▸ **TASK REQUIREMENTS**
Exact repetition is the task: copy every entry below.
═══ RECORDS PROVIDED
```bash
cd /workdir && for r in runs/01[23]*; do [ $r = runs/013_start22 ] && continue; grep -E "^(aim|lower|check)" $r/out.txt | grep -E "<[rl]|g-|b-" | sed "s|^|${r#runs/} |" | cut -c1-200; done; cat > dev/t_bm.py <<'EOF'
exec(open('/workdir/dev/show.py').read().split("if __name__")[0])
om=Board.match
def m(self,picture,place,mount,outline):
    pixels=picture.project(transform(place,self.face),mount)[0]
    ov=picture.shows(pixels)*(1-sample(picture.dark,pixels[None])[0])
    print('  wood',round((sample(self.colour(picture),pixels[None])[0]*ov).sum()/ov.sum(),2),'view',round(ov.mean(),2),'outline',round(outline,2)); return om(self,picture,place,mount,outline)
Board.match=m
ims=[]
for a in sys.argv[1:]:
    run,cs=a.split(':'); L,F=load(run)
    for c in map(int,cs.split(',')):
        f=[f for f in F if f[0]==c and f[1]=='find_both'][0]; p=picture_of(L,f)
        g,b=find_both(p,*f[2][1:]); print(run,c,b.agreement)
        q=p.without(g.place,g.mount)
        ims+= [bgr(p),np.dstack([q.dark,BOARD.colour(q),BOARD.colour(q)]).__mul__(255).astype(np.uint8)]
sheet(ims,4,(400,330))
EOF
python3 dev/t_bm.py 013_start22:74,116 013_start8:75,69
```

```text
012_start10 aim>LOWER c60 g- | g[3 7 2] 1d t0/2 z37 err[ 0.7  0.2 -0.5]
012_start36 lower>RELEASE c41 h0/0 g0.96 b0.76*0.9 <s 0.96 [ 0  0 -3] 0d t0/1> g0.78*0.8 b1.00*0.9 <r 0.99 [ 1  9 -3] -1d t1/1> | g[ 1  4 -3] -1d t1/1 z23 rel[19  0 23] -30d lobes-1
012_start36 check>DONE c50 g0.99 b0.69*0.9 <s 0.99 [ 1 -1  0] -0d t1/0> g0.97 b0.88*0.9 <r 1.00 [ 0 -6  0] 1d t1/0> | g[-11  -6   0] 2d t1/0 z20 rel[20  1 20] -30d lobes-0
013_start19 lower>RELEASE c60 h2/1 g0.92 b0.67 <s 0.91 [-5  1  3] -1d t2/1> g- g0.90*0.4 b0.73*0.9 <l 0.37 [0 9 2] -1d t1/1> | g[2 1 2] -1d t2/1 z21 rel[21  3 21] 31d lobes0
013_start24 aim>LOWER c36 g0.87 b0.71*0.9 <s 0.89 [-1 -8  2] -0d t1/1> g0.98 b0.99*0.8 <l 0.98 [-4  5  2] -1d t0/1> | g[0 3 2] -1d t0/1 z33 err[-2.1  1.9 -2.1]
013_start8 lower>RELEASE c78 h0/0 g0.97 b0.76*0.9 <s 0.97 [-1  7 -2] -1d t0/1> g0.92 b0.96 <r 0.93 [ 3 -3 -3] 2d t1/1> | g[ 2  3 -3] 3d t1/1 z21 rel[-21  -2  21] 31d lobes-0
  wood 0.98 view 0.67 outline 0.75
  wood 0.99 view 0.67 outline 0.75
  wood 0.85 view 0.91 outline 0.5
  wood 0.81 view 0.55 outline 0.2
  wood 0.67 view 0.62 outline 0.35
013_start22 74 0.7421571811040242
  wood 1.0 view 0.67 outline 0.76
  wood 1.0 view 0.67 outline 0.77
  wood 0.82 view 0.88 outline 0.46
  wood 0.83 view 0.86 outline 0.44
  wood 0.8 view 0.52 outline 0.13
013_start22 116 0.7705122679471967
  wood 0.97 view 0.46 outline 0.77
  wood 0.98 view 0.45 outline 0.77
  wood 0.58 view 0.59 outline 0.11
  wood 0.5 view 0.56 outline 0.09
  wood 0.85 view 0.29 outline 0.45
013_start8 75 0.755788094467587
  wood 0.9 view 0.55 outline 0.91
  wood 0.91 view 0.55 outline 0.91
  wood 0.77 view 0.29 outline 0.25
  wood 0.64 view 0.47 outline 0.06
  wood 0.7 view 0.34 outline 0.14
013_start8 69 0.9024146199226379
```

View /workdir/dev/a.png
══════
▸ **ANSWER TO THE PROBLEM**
```bash
cd /workdir && for r in runs/01[23]*; do [ $r = runs/013_start22 ] && continue; grep -E "^(aim|lower|check)" $r/out.txt | grep -E "<[rl]|g-|b-" | sed "s|^|${r#runs/} |" | cut -c1-200; done; cat > dev/t_bm.py <<'EOF'
exec(open('/workdir/dev/show.py').read().split("if __name__")[0])
om=Board.match
def m(self,picture,place,mount,outline):
    pixels=picture.project(transform(place,self.face),mount)[0]
    ov=picture.shows(pixels)*(1-sample(picture.dark,pixels[None])[0])
    print('  wood',round((sample(self.colour(picture),pixels[None])[0]*ov).sum()/ov.sum(),2),'view',round(ov.mean(),2),'outline',round(outline,2)); return om(self,picture,place,mount,outline)
Board.match=m
ims=[]
for a in sys.argv[1:]:
    run,cs=a.split(':'); L,F=load(run)
    for c in map(int,cs.split(',')):
        f=[f for f in F if f[0]==c and f[1]=='find_both'][0]; p=picture_of(L,f)
        g,b=find_both(p,*f[2][1:]); print(run,c,b.agreement)
        q=p.without(g.place,g.mount)
        ims+= [bgr(p),np.dstack([q.dark,BOARD.colour(q),BOARD.colour(q)]).__mul__(255).astype(np.uint8)]
sheet(ims,4,(400,330))
EOF
python3 dev/t_bm.py 013_start22:74,116 013_start8:75,69
```

```text
012_start10 aim>LOWER c60 g- | g[3 7 2] 1d t0/2 z37 err[ 0.7  0.2 -0.5]
012_start36 lower>RELEASE c41 h0/0 g0.96 b0.76*0.9 <s 0.96 [ 0  0 -3] 0d t0/1> g0.78*0.8 b1.00*0.9 <r 0.99 [ 1  9 -3] -1d t1/1> | g[ 1  4 -3] -1d t1/1 z23 rel[19  0 23] -30d lobes-1
012_start36 check>DONE c50 g0.99 b0.69*0.9 <s 0.99 [ 1 -1  0] -0d t1/0> g0.97 b0.88*0.9 <r 1.00 [ 0 -6  0] 1d t1/0> | g[-11  -6   0] 2d t1/0 z20 rel[20  1 20] -30d lobes-0
013_start19 lower>RELEASE c60 h2/1 g0.92 b0.67 <s 0.91 [-5  1  3] -1d t2/1> g- g0.90*0.4 b0.73*0.9 <l 0.37 [0 9 2] -1d t1/1> | g[2 1 2] -1d t2/1 z21 rel[21  3 21] 31d lobes0
013_start24 aim>LOWER c36 g0.87 b0.71*0.9 <s 0.89 [-1 -8  2] -0d t1/1> g0.98 b0.99*0.8 <l 0.98 [-4  5  2] -1d t0/1> | g[0 3 2] -1d t0/1 z33 err[-2.1  1.9 -2.1]
013_start8 lower>RELEASE c78 h0/0 g0.97 b0.76*0.9 <s 0.97 [-1  7 -2] -1d t0/1> g0.92 b0.96 <r 0.93 [ 3 -3 -3] 2d t1/1> | g[ 2  3 -3] 3d t1/1 z21 rel[-21  -2  21] 31d lobes-0
  wood 0.98 view 0.67 outline 0.75
  wood 0.99 view 0.67 outline 0.75
  wood 0.85 view 0.91 outline 0.5
  wood 0.81 view 0.55 outline 0.2
  wood 0.67 view 0.62 outline 0.35
013_start22 74 0.7421571811040242
  wood 1.0 view 0.67 outline 0.76
  wood 1.0 view 0.67 outline 0.77
  wood 0.82 view 0.88 outline 0.46
  wood 0.83 view 0.86 outline 0.44
  wood 0.8 view 0.52 outline 0.13
013_start22 116 0.7705122679471967
  wood 0.97 view 0.46 outline 0.77
  wood 0.98 view 0.45 outline 0.77
  wood 0.58 view 0.59 outline 0.11
  wood 0.5 view 0.56 outline 0.09
  wood 0.85 view 0.29 outline 0.45
013_start8 75 0.755788094467587
  wood 0.9 view 0.55 outline 0.91
  wood 0.91 view 0.55 outline 0.91
  wood 0.77 view 0.29 outline 0.25
  wood 0.64 view 0.47 outline 0.06
  wood 0.7 view 0.34 outline 0.14
013_start8 69 0.9024146199226379
```

View /workdir/dev/a.png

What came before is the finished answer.